One implication of the present study is that high input SNR may actually degrade beamformer reconstructions in the presence of realistic sensor coregistration error. This finding is in line with previous studies characterizing the phenomenon of beamformer “mismatch” (Cox, 1973; Godara, 1986), in which inaccuracies of forward models result in signal cancelation at high input SNRs for generic beamformer applications. In applications to EEG/MEG signals, our finding complements (Hillebrand and Barnes, 2003), which found that source orientation error (resulting from either MEG-MRI coregistration error or imperfect MR segmentation error) deteriorates the performance of a cortically-constrained beamformer in high SNR conditions. Essentially, the selectivity of the beamformer spatial filter becomes sharper with higher input SNR, eventually resulting in cancelation of the desired signal when the lead field model deviates from the true lead field (Cox, 1973; Hillebrand and Barnes, 2003). Our finding generalizes the interaction of input SNR and coregistration error to the standard LCMV beamformer (without cortical constraints) in EEG. This phenomenon could explain some cases of source reconstruction failure, and suggests that minimizing coregistration error may also be important when attempting to reconstruct the strongest EEG sources.

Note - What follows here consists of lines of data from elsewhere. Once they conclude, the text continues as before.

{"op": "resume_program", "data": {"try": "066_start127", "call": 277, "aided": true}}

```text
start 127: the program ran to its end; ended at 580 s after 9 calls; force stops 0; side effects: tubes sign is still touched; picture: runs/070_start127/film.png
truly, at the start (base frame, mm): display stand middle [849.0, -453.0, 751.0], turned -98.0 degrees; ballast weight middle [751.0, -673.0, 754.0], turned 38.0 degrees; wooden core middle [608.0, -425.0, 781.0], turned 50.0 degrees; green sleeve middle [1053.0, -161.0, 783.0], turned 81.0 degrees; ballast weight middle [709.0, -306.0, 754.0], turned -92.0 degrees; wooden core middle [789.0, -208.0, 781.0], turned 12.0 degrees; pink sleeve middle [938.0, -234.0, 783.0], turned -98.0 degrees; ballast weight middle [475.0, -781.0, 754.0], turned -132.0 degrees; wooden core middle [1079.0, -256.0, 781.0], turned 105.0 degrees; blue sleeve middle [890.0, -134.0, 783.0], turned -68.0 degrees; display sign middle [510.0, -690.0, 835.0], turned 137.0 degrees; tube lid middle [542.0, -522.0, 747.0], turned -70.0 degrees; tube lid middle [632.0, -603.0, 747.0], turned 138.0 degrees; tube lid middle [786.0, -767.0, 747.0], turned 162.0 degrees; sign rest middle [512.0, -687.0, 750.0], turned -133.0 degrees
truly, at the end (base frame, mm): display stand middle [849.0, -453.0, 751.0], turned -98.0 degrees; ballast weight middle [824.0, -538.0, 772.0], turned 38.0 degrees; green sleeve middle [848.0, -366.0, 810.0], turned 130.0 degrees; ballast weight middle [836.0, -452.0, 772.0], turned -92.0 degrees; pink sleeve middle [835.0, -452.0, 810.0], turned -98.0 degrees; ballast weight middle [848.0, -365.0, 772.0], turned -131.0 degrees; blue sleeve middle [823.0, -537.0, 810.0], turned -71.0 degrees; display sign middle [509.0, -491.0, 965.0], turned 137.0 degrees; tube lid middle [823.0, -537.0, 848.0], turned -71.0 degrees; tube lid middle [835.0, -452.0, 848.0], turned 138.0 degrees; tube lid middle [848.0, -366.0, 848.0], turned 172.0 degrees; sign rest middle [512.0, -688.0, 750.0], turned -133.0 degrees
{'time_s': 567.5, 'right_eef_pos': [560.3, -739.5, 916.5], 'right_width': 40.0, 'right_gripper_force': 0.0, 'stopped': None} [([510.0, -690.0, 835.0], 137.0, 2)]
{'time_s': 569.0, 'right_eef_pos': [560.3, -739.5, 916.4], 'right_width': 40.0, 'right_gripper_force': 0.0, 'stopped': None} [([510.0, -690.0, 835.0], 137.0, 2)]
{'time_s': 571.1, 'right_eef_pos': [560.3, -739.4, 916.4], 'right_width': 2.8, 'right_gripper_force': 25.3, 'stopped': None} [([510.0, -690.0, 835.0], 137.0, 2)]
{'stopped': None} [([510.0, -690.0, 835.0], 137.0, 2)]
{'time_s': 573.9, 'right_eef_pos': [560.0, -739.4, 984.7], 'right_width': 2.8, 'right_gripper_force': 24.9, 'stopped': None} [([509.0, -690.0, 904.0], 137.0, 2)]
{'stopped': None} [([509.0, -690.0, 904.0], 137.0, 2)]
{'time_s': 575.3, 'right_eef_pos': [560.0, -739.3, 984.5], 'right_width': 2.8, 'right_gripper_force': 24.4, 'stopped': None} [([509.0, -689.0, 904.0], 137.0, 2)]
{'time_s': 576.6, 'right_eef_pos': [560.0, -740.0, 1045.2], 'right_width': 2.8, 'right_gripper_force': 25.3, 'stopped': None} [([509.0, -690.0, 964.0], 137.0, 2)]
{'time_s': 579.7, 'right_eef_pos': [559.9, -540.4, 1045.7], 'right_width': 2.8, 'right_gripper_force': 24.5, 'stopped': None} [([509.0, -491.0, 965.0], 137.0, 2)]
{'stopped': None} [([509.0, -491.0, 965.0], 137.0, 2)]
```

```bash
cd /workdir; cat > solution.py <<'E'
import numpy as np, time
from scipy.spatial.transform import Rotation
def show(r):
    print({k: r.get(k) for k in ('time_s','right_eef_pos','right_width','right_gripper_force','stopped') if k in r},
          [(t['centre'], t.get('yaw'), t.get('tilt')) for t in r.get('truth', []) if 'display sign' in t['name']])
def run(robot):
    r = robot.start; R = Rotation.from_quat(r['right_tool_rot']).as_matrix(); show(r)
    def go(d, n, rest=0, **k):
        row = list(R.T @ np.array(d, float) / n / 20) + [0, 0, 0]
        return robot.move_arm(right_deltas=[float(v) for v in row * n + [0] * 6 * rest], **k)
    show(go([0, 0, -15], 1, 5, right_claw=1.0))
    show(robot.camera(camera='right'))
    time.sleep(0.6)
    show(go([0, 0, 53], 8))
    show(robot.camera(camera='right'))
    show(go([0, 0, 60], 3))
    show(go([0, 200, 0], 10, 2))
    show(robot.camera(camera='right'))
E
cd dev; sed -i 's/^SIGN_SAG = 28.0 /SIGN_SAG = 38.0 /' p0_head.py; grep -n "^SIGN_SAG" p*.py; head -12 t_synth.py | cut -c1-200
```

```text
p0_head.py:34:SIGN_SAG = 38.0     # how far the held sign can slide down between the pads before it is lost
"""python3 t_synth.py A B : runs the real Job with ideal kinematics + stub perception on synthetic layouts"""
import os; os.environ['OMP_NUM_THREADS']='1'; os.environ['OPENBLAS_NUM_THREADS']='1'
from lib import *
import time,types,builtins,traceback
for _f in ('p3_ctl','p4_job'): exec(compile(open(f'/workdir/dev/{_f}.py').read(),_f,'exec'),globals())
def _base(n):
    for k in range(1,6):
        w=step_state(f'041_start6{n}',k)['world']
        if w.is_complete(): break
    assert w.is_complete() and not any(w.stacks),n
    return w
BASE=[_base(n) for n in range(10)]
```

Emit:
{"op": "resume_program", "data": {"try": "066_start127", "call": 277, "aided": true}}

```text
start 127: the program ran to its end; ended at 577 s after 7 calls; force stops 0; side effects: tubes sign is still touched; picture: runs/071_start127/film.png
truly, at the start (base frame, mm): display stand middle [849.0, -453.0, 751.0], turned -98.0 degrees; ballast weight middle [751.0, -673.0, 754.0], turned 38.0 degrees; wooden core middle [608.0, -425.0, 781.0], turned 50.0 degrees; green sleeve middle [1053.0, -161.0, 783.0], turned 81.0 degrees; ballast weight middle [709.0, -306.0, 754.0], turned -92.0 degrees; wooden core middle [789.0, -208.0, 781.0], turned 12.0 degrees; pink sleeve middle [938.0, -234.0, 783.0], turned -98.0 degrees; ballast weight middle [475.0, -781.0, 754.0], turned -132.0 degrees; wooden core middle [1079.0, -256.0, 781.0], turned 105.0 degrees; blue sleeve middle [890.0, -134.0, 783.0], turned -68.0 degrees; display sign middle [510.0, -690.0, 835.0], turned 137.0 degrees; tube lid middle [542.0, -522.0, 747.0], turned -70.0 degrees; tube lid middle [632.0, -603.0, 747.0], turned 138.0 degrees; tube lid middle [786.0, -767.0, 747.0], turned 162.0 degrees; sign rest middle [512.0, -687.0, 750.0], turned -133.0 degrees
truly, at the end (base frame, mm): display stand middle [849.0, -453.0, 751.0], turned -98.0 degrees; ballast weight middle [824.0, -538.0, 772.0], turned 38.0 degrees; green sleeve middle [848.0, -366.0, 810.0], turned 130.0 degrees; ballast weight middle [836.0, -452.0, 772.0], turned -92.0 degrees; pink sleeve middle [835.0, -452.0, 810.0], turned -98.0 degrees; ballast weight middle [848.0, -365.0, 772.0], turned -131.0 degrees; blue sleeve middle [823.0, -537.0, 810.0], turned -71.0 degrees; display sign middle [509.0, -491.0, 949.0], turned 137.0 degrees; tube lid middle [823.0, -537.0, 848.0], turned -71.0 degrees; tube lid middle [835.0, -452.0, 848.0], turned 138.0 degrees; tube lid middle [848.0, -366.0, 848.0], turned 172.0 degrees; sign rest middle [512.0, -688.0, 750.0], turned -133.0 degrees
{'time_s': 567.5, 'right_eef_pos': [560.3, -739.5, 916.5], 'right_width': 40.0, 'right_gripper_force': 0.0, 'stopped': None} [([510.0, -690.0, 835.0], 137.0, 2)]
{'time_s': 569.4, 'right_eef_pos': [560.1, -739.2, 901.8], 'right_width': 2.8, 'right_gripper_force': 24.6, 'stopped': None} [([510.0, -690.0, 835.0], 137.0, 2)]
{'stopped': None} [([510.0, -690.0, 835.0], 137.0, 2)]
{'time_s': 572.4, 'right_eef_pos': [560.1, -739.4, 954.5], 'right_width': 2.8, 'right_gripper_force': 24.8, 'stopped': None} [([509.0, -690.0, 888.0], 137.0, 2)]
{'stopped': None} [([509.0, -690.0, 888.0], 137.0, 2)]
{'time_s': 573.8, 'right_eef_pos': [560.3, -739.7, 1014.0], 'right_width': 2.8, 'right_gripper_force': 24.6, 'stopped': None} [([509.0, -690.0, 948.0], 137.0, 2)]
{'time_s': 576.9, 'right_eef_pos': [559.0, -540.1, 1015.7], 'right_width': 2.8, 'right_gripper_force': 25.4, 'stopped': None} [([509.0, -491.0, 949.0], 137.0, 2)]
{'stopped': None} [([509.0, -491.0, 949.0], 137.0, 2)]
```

In conclusion, the seemingly mundane issue of localizing EEG electrodes has a substantial impact on head model quality and ultimate beamformer source reconstruction performance, penalizing output SNRs by several decibels. Researchers in pursuit of weaker neural signals, in particular, should take measures to minimize these errors as well as use realistic head models in order to optimize beamformer performance and improve the likelihood of detecting these sources. New technologies based on optical 3D sensing, such as the FlyTri sensor employed in this study, have lower measurement noise and reduce error resulting from MRI coregistration since the scanned facial features can be directly matched to MRI-derived facial surfaces, resulting in more accurate coordinate transformation to MRI space. Combining this improved registration performance with realistic EEG head models should yield tangible improvements in output source reconstructions.